If you are going onto understanding pointer in C. First make the distinction between * the operator and * the type qualifier/specifier.
See that in C * is a syntaxique element that can plays both role but never at the same time. A type qualifier:
int a;
int * c = &a;
int * my_function_returning_pointer();
And for getting the proper int. As an operator. ( *c is an alias of a)
*c = 9;
I admit that is quite confusing and can trap a lot of beginner. Make sure that you recognize when * is used as an operator or when it is used as a type qualifier.
The same things apply to & although it is less often used as type qualifier.
int & f = returning_a_reference();
int my_function( int & refParam);
It is more often use for getting the address of an object.
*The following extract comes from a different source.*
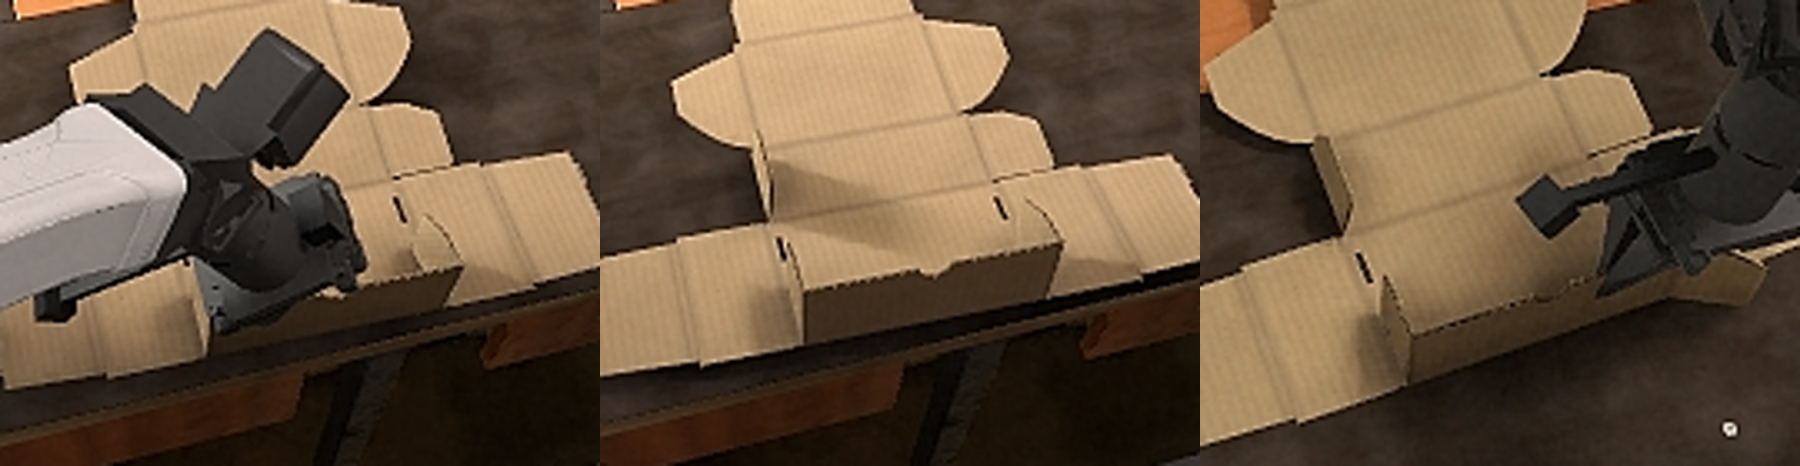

Thus it is used as an operator.
c = &f;
case 1:
int x,*ra;
&ra = x;
it is wrong in c, because in c we can point to a memory location by using a pointer ( i.e *ra in your case ). this can be done as fallows
int x, *ra; x ---------
ra=&x; ra --->1000 | value |
----------
NOTE : with out initializing a variable we can't use pointer to hold the address of that variable, so you better to first initialize variable, then set pointer to that memory location.
int x, *ra;
x=7;
ra=&x;
Fallowing may be helpful to you:
problems(mistake we do ) in handling pointers :
1.)
int a ,*p;
p=a; // assigning value instead of address. that leads to segmentation fault at run time.
2)
int a, *p;
&p=a; // look at here wrong assignment
3)
char *p="srinivas"
strcat(p, "helo" ) ; // we cant add a substring to the constant string.
4) int a=5, *p;
p=5; // the pointer here will points to location 5 in the memory, that may damage whole system, be care full in these type of assignments.